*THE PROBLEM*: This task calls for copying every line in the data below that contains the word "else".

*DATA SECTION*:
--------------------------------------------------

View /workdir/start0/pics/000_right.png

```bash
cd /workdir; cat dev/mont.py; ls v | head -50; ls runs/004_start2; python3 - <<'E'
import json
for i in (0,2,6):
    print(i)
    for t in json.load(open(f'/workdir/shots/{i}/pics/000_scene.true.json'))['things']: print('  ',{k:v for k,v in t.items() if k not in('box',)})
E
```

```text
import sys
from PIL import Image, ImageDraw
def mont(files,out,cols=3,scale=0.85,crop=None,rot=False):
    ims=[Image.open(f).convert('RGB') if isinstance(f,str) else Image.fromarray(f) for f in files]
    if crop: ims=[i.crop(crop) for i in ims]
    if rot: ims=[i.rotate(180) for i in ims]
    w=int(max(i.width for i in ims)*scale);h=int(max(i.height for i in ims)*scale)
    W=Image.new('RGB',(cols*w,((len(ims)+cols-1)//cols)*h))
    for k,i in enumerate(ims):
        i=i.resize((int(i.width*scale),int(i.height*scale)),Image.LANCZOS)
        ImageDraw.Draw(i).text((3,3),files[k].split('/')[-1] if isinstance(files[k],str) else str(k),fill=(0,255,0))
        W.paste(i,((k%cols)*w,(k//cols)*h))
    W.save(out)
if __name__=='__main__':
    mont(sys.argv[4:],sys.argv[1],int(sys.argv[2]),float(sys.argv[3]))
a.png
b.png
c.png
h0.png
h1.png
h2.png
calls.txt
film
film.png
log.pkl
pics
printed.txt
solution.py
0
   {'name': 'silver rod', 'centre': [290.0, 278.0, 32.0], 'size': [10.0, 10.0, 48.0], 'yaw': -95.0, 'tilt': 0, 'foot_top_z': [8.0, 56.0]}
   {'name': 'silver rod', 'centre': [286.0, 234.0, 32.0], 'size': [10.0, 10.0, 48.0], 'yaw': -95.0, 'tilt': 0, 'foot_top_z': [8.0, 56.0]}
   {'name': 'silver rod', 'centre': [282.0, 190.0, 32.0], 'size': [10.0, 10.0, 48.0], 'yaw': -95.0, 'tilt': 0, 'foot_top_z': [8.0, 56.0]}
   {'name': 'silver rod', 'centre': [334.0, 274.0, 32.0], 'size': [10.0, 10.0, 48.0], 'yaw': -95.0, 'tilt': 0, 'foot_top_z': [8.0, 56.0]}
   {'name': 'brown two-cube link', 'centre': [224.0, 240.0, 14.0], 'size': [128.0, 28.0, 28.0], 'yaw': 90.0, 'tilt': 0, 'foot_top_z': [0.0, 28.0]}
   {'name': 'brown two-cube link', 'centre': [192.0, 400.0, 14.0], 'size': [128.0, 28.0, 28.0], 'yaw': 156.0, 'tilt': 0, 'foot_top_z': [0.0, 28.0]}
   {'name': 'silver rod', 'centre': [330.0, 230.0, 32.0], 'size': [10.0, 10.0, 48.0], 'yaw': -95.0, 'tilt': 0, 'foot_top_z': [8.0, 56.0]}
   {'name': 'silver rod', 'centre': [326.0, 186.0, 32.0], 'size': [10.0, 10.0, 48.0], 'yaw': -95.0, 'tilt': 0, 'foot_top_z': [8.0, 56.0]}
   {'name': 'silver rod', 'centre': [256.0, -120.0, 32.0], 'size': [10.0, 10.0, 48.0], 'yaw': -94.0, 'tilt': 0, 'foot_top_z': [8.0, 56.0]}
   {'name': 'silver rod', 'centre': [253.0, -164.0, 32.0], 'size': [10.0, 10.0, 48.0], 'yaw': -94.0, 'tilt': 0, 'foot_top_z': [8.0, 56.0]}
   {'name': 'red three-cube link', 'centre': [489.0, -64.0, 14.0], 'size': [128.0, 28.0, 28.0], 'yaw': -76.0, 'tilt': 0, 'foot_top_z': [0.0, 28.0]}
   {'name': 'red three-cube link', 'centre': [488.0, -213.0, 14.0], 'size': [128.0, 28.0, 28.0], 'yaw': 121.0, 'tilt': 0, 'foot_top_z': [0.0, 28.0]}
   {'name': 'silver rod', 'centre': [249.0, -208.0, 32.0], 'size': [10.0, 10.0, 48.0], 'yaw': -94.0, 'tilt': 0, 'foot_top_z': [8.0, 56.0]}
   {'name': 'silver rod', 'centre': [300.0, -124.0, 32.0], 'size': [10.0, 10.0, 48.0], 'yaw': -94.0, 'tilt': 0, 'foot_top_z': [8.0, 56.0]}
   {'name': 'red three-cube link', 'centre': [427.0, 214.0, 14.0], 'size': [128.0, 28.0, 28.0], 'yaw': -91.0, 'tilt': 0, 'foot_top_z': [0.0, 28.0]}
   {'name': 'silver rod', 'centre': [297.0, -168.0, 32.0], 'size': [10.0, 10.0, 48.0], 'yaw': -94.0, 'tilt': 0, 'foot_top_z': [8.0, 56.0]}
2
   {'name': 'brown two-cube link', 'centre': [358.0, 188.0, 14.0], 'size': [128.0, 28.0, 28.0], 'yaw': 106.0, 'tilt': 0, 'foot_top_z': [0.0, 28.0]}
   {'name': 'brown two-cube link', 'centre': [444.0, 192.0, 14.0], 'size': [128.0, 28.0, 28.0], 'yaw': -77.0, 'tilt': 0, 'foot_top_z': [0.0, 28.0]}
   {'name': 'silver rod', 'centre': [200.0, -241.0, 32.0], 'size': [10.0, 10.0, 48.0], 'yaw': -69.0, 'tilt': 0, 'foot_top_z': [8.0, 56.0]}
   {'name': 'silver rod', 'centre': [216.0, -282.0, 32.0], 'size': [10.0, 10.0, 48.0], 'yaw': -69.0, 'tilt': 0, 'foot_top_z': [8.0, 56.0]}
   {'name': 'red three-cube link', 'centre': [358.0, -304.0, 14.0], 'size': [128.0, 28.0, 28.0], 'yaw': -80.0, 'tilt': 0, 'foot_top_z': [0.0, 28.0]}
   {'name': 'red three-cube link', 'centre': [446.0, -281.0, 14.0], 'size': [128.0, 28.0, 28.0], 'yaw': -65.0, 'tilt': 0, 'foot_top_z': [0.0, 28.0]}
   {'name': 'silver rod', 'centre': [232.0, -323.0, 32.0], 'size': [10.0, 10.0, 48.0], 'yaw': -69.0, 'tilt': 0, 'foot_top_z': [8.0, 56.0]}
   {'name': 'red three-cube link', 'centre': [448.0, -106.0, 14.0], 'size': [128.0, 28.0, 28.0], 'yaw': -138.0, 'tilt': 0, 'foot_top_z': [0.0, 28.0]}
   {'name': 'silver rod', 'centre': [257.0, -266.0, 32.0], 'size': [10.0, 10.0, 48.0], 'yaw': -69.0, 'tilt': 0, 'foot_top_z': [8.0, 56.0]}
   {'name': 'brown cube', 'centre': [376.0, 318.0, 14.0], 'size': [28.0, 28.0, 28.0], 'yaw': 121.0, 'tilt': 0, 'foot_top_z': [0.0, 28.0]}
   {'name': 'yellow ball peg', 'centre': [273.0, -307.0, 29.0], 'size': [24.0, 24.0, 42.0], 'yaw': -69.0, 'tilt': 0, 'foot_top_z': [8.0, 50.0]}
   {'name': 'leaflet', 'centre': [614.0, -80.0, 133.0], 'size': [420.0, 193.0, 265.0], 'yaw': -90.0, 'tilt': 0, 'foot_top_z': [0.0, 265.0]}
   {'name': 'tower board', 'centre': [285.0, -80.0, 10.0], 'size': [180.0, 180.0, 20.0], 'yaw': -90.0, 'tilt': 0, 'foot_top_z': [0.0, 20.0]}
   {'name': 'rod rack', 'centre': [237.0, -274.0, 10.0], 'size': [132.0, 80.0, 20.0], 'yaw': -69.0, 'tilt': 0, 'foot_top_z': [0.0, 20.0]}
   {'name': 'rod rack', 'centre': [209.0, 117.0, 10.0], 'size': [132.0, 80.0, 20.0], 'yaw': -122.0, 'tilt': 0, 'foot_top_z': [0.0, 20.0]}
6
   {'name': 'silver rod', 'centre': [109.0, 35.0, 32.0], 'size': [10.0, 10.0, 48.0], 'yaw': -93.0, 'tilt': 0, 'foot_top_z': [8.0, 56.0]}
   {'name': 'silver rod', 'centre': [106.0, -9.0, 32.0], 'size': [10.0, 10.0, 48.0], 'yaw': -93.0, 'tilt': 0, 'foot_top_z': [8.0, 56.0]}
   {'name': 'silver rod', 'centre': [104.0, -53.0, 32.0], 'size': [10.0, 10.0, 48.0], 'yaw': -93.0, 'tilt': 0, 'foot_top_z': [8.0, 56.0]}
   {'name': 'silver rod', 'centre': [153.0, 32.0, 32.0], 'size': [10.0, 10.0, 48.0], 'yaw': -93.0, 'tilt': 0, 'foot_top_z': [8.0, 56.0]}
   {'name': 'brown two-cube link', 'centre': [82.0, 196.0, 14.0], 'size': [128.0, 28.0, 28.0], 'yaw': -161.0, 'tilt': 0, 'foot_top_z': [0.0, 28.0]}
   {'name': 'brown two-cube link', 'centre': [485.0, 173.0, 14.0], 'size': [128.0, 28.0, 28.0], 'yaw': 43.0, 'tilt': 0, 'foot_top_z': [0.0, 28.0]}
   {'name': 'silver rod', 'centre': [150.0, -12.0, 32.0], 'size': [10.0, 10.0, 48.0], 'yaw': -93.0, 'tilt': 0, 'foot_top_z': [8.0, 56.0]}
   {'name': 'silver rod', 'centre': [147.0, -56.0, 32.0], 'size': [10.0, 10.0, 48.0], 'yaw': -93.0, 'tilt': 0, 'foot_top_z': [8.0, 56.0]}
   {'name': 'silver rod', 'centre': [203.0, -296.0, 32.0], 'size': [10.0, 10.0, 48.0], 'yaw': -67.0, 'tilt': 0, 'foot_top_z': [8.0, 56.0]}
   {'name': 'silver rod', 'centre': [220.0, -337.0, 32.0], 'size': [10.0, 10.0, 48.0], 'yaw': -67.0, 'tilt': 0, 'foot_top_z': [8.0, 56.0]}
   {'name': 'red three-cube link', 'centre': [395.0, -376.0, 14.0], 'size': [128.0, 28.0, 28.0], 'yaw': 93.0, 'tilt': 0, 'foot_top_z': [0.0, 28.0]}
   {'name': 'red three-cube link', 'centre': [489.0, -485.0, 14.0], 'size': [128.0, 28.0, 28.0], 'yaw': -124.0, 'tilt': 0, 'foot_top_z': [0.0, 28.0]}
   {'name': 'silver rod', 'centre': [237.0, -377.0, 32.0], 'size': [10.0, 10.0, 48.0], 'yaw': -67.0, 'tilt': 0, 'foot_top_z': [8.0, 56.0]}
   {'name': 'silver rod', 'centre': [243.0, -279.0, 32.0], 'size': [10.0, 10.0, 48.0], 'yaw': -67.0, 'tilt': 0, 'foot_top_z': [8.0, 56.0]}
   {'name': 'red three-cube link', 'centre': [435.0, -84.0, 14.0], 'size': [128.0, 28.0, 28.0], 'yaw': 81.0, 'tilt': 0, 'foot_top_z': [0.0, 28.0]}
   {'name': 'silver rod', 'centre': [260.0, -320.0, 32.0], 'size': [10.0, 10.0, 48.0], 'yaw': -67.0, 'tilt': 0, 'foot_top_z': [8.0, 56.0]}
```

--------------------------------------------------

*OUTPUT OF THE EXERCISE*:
    ims=[Image.open(f).convert('RGB') if isinstance(f,str) else Image.fromarray(f) for f in files]
        ImageDraw.Draw(i).text((3,3),files[k].split('/')[-1] if isinstance(files[k],str) else str(k),fill=(0,255,0))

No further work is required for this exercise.